Depuis qu’elle a retrouvé cette montre, qui ne la quitte pas, la narratrice s’est elle-même mise en mouvement : suivant une impulsion implacable, elle visite des maisons, comme pour retrouver le lieu d’un rendez-vous manqué.
Alors qu’elle est au bout de son improbable quête, le présent se substitue de plus en plus souvent, en autant de fondus enchaînés, à des scènes de sa vie passée : dans l’hôtel où elle s’est installée, le gros chat orange la renvoie à celui qui l’attend quelque part, mais aussi au compagnon de ses jeux de petite fille ; les pas de son voisin se superposent à ceux de son père, lourds de chagrin ; l’ombre de sa mère, silhouette frivole, rôde…

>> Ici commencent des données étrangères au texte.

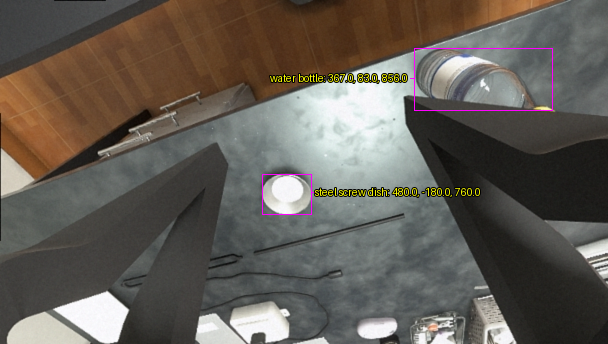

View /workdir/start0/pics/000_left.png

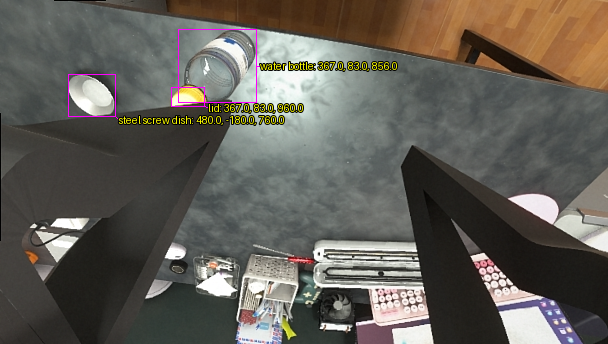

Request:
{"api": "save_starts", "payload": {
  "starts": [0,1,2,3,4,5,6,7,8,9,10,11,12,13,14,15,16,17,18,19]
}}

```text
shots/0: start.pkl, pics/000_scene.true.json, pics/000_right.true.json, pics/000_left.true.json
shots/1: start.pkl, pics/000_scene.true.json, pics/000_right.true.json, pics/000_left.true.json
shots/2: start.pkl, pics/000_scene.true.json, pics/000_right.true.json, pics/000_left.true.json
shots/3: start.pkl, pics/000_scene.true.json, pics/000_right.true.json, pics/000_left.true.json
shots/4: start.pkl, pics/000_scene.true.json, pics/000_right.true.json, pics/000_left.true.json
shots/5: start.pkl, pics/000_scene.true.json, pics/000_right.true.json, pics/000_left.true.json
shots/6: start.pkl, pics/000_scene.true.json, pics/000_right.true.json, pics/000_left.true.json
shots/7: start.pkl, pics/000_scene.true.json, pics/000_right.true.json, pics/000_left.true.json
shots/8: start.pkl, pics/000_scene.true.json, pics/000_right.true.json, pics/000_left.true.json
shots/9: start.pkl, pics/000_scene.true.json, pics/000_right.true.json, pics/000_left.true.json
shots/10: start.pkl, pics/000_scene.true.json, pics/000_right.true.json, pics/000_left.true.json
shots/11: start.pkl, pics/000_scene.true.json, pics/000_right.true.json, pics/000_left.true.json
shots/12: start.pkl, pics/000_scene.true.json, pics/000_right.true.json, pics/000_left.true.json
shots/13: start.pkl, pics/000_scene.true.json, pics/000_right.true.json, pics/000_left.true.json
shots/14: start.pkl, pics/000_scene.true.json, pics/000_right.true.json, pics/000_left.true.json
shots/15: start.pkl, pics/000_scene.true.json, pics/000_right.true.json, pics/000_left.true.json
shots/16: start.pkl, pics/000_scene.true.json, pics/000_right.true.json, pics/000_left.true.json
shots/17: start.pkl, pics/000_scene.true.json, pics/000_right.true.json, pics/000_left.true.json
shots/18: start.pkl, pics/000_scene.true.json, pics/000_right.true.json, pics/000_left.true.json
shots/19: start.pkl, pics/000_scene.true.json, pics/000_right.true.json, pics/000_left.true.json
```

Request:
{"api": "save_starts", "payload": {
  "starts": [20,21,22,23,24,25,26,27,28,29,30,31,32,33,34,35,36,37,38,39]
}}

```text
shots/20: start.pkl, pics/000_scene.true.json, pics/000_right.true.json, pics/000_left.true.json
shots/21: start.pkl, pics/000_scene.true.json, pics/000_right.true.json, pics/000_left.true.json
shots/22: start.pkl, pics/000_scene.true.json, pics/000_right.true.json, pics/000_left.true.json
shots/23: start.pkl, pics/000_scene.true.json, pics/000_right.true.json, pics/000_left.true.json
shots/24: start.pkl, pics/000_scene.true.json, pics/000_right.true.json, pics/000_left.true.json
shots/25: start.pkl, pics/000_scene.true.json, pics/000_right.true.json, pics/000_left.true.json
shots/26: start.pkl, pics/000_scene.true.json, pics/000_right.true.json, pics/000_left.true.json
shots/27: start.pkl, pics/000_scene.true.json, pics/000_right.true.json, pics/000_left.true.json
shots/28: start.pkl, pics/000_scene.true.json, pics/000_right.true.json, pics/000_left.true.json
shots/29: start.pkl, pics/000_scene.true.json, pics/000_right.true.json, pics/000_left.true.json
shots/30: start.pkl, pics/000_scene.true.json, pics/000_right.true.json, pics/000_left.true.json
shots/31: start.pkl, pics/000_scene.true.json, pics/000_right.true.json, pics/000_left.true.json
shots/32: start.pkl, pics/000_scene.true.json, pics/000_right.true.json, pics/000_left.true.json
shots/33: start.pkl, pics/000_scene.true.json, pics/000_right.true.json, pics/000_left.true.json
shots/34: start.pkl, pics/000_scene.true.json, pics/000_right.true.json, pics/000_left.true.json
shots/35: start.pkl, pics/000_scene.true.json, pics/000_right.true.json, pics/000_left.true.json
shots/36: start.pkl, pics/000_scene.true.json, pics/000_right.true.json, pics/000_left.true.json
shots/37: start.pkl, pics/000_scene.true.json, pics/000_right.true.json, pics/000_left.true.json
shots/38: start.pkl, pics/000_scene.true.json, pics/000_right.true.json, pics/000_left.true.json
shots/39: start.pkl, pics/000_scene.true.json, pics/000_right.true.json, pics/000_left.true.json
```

Dans la maison du bord de mer, dernière étape du périple, la houle des souvenirs l’assaille : les images de son enfance qui commença avec la guerre, celles des uniques vacances en famille, un désastre, celles d’esquisses de maisons aussi, dessinées par un père triste et mystérieux, mort trop tôt et avec qui pourtant elle n’a pas cessé de s’entretenir.
Peu à peu se construit, sous nos yeux, et presque à l’insu de la narratrice, un magnifique et subtil roman des origines : les fils de sa vie se dénouent, elle comprend, à la faveur des scènes qui se superposent dans son esprit, sa fascination pour le théâtre et son désir constant de trouver dans les mots des autres un début d’explication. Ses engagements politiques enfin s’éclairent à la lumière des idées qu’elle soupçonne avoir été celles de son père… et elle connaît enfin l’apaisement.
Jamais Michèle Lesbre n’est allée si loin dans l’entrelacement de son expérience intime et de la fiction, et jamais elle n’a montré de manière si lumineuse le pouvoir rédempteur des mots, qu’elle tisse comme un enchantement.